This flavorful hardy vegetable stew is a healthy choice for chili lovers because it is chock full of Super Foods. It takes on a “Sofrito” profile when the chopped onions, garlic, bell peppers and cilantro are run through a food processor instead of being hand chopped. This large pot of stew will taste even better the next day for micro-waved lunches at work. Freeze in individual containers to use whenever you need a quick meal. You can top with grated cheese, sour cream and serve with tortilla chips.
- 3 15 oz cans or 4.5 cups cooked and drained dark red kidney beans (26 oz) can also use black and pinto beans.
- large red onion chopped (12 -14 oz)
- 1+ head of garlic cloves diced
- two green bell peppers chopped (12 0z)
- large bunch chopped cilantro ( 3-4 oz)
- 1/2 bag chopped frozen spinach (8 oz)
- 3 grated carrots (9 oz)
- 8 oz chopped baby portabello (crimini) mushrooms
- 1 28 oz can of crushed tomatoes
- 1 tbsp salt
- 1 tbsp pepper
- 2 + tbsp chili powder to taste
- 1 + tbsp cumin to taste
- 1/4 + tsp cayenne to taste
- 3 tbsp olive oil
- 1 cup cooked quinoa (6.5 – 7 oz) ( 1/3 cup dry quinoa + 2/3 cups water = 1 cup cooked) – Can also use Brown Rice.
- 1/2 to 1 cup water or vegetable broth as needed
Sauté in olive oil the onions, garlic, bell pepper, mushrooms and cilantro. Add the spinach and carrots and seasonings, turn up heat and stir to steam lightly. Add beans, quinoa and crushed tomatoes. Stir, cover and bring to a boil. If too thick, add the water or broth to desired consistency. Turn heat down to low and simmer for 30 minutes.
Using a food processor for this recipe is a big time saver. Here are a few steps in order that will make it more efficient:
- Carrots – Using the larger size on your grater/ shredder disc , grate your carrots. Put aside and remove the grater/ shredder disc.
- Garlic and cilantro – Install the multipurpose blade. Peel garlic cloves and roughly chop cilantro. Put both in processor. On high speed, finely dice the garlic and cilantro together. Put aside in a bowl.
- Mushrooms – Quarter mushrooms if using whole ones. Put mushrooms in processor and pulse to desired chopped size. Put aside.

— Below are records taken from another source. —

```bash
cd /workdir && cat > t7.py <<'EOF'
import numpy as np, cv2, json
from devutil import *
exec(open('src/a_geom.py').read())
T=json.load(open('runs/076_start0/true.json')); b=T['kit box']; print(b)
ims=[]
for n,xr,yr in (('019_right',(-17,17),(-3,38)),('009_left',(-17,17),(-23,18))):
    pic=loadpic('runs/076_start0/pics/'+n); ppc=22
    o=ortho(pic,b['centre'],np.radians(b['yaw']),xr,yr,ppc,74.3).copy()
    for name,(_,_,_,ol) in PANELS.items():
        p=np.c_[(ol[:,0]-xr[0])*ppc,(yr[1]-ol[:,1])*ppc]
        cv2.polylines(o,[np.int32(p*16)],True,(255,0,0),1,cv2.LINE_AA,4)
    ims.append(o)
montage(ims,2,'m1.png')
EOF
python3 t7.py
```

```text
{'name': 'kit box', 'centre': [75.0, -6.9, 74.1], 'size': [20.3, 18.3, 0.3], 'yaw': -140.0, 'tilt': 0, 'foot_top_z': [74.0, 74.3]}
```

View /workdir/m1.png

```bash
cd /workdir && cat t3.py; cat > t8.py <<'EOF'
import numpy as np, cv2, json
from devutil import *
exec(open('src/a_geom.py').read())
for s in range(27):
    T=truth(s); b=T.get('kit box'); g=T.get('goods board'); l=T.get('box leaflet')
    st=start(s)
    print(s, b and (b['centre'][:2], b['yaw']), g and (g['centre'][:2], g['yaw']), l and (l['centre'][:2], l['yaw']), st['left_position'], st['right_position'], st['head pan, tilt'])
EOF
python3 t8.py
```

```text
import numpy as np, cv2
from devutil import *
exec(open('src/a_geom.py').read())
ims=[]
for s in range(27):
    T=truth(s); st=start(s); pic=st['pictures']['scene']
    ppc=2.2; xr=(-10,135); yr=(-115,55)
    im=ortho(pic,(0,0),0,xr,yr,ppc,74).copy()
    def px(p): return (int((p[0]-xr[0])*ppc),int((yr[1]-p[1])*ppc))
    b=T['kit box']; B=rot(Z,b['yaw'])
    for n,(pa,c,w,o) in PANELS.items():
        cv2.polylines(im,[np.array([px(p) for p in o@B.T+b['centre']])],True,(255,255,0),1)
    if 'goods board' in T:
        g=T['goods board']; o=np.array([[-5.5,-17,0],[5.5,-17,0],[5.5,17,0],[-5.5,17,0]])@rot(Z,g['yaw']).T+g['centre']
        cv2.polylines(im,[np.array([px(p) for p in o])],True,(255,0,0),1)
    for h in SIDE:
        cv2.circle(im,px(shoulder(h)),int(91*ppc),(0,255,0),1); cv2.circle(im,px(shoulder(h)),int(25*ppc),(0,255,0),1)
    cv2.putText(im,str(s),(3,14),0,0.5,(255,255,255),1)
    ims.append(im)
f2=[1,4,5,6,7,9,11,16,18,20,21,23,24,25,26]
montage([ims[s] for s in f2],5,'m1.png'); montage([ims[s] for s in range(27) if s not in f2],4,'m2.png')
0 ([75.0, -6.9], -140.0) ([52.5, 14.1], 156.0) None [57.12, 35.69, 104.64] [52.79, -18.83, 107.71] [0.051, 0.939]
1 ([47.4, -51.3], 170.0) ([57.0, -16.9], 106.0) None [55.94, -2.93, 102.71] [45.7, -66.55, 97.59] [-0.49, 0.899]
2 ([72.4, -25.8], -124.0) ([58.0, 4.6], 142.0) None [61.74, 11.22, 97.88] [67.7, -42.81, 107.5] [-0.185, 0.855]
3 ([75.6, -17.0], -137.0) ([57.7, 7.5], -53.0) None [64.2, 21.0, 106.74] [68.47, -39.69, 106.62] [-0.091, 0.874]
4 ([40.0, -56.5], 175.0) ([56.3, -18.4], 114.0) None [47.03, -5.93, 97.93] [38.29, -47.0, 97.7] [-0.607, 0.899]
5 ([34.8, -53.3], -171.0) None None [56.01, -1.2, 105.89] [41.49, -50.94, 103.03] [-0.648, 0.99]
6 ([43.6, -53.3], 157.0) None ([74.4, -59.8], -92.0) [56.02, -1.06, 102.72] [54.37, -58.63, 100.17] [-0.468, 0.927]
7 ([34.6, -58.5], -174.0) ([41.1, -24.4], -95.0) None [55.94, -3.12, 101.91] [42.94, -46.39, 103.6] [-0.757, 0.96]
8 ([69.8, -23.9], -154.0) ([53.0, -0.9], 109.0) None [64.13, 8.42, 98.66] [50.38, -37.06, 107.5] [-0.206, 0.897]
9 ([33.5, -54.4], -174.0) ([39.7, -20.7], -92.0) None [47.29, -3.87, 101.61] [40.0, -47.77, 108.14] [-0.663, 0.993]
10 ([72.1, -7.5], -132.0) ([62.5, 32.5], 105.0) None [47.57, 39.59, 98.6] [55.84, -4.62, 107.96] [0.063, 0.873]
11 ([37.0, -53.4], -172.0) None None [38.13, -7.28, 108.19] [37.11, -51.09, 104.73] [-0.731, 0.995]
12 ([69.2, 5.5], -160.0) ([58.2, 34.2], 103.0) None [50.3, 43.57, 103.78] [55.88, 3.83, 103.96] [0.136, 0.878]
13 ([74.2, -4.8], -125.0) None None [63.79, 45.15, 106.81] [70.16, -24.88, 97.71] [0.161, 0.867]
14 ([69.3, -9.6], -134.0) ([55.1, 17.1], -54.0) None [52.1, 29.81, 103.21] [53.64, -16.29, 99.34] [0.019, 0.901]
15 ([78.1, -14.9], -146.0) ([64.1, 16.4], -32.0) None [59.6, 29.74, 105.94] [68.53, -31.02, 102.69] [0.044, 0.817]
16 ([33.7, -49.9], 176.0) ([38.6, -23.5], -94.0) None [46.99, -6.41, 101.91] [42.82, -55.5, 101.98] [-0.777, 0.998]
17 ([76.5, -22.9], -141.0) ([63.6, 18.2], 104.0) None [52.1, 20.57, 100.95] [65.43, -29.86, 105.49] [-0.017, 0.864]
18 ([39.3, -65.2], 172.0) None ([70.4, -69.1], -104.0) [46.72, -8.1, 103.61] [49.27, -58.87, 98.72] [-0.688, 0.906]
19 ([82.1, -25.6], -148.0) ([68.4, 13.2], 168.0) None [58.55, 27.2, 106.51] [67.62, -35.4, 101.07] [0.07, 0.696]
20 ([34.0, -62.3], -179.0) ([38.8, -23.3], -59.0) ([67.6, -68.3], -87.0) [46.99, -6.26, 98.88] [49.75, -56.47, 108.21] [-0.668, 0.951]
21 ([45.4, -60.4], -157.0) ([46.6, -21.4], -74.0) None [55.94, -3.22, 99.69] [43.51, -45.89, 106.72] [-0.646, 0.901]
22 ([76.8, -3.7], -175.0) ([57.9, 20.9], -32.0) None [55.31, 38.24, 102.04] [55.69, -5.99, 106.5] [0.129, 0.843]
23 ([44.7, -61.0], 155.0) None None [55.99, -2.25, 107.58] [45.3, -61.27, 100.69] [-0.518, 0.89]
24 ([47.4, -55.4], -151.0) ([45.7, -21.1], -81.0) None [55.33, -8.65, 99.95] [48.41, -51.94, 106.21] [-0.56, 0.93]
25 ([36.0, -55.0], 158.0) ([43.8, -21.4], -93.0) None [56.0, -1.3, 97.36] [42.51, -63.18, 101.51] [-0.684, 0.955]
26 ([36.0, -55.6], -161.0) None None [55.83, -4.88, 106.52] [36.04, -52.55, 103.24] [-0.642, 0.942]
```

- Bell pepper – Roughly chop. Add to processor and pulse to desired size. When it begins to juice a little, chili will take on a Sofrito flavor. Put aside
- Onion – Roughly chop. Add to processor and pulse to desired size. When it begins to juice a little, chili will take on a Sofrito flavor. Put aside.
- Add oil to pan and heat for sautéing. Then follow above directions. Vegetables will steam more so than sauté.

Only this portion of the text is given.